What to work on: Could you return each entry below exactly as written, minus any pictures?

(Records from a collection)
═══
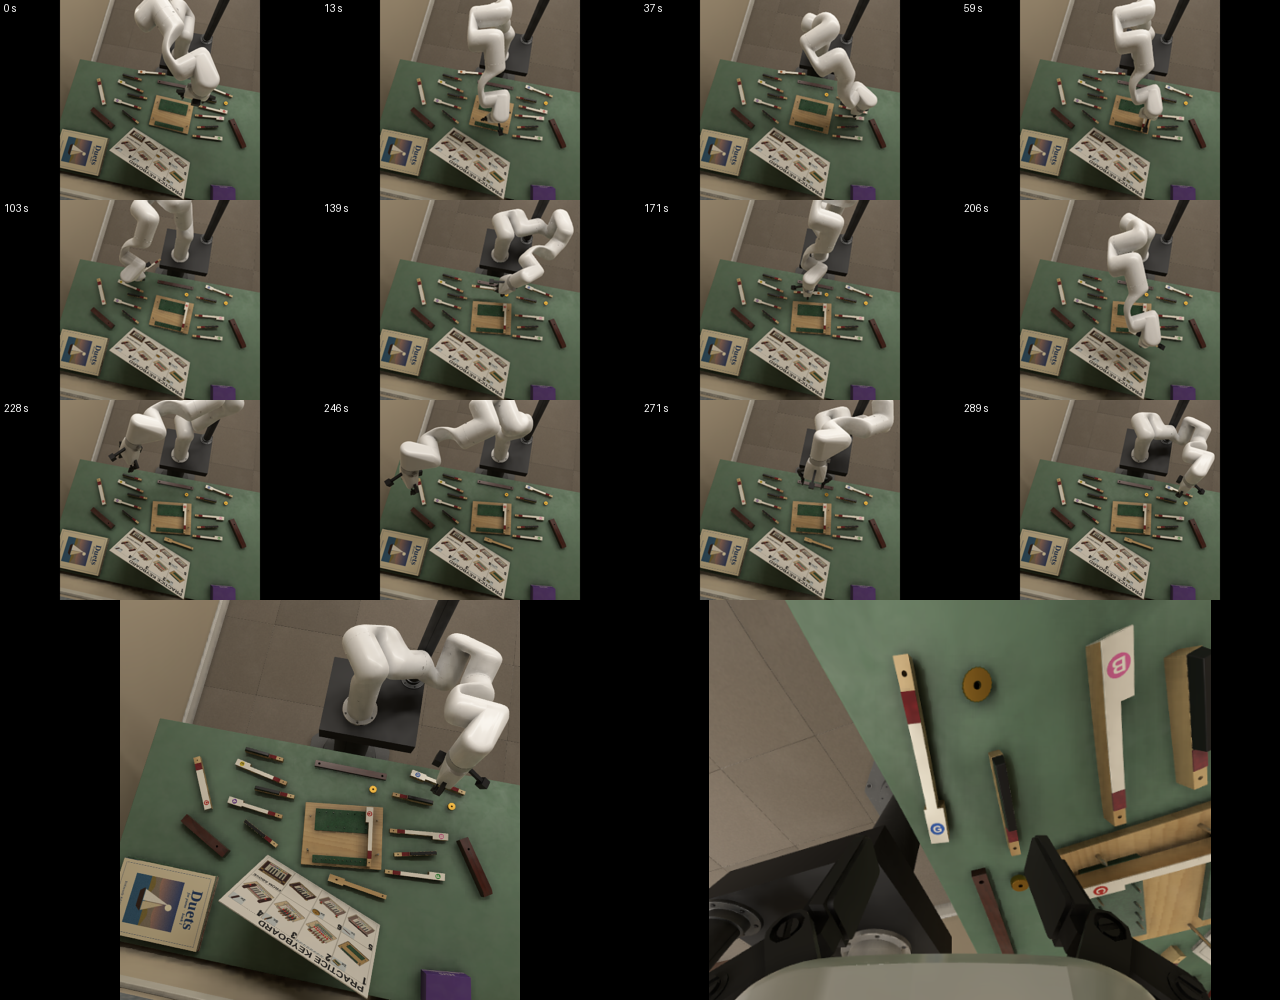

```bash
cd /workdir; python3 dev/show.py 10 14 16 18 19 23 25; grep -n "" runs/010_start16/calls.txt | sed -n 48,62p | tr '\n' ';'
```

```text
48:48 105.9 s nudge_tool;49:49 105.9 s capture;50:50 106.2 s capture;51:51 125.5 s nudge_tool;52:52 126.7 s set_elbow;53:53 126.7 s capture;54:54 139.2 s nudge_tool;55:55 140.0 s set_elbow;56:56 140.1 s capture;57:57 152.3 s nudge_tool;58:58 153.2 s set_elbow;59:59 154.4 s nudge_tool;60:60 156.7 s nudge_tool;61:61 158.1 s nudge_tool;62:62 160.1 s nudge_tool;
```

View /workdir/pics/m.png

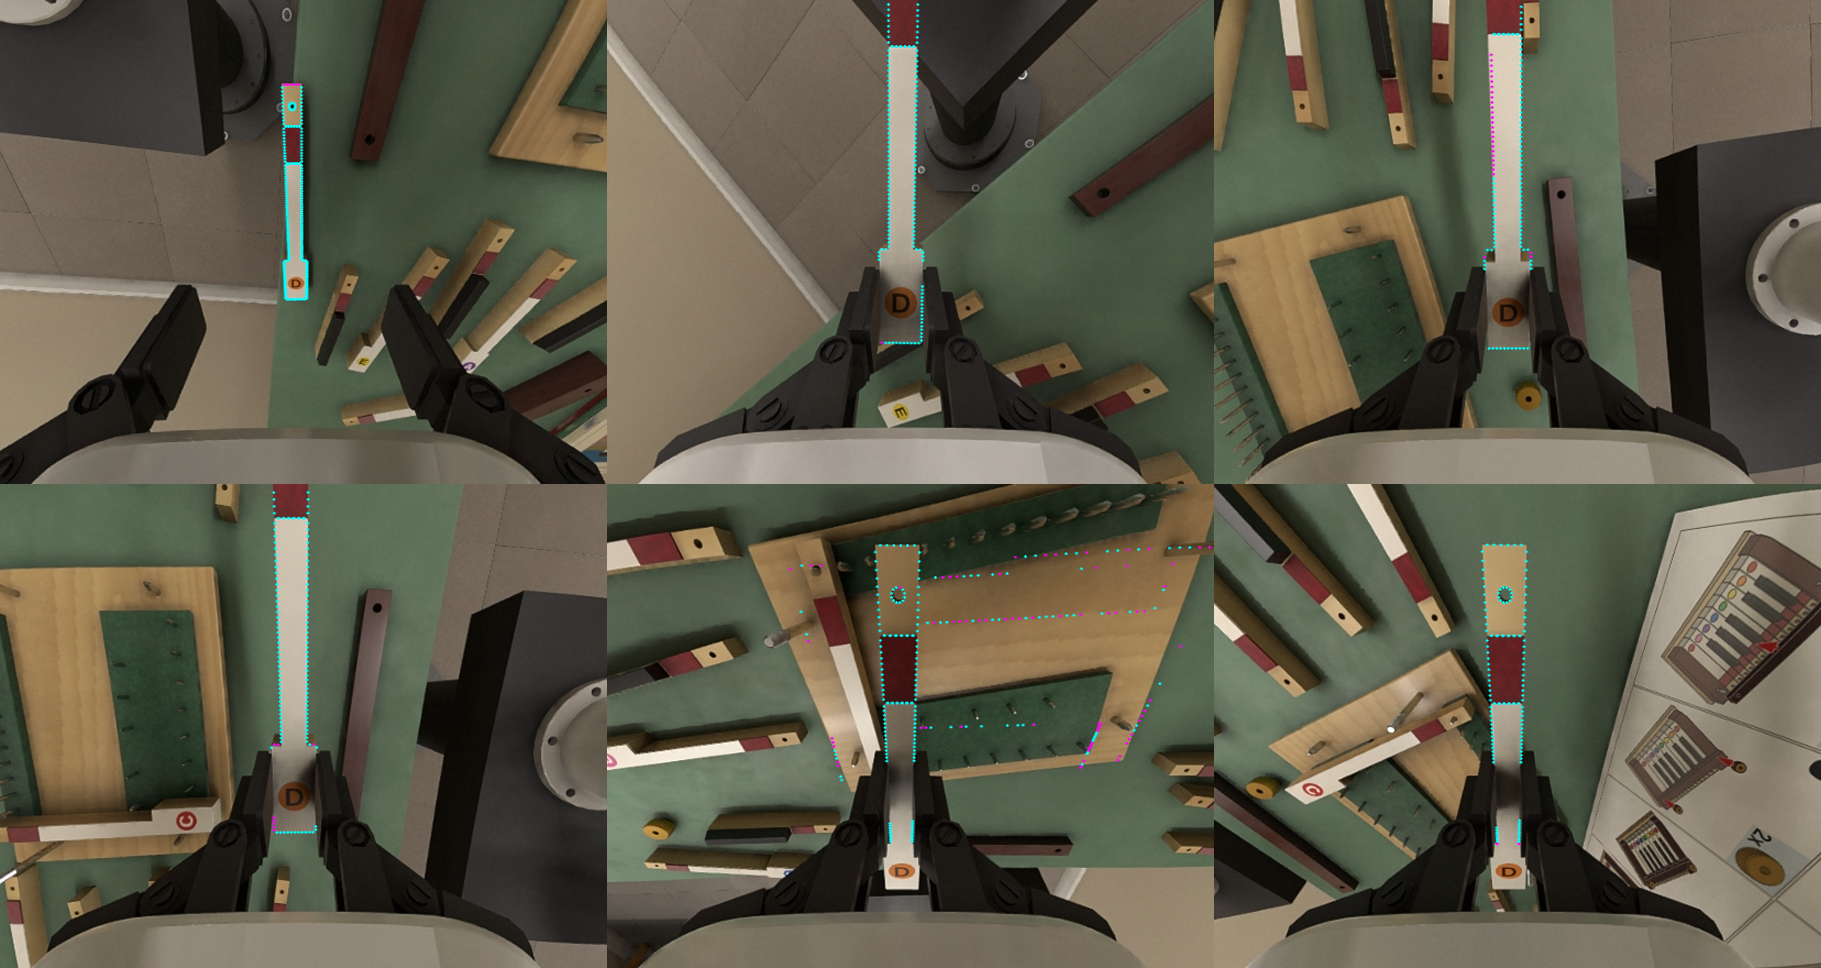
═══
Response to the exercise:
```bash
cd /workdir; python3 dev/show.py 10 14 16 18 19 23 25; grep -n "" runs/010_start16/calls.txt | sed -n 48,62p | tr '\n' ';'
```

```text
48:48 105.9 s nudge_tool;49:49 105.9 s capture;50:50 106.2 s capture;51:51 125.5 s nudge_tool;52:52 126.7 s set_elbow;53:53 126.7 s capture;54:54 139.2 s nudge_tool;55:55 140.0 s set_elbow;56:56 140.1 s capture;57:57 152.3 s nudge_tool;58:58 153.2 s set_elbow;59:59 154.4 s nudge_tool;60:60 156.7 s nudge_tool;61:61 158.1 s nudge_tool;62:62 160.1 s nudge_tool;
```

View /workdir/pics/m.png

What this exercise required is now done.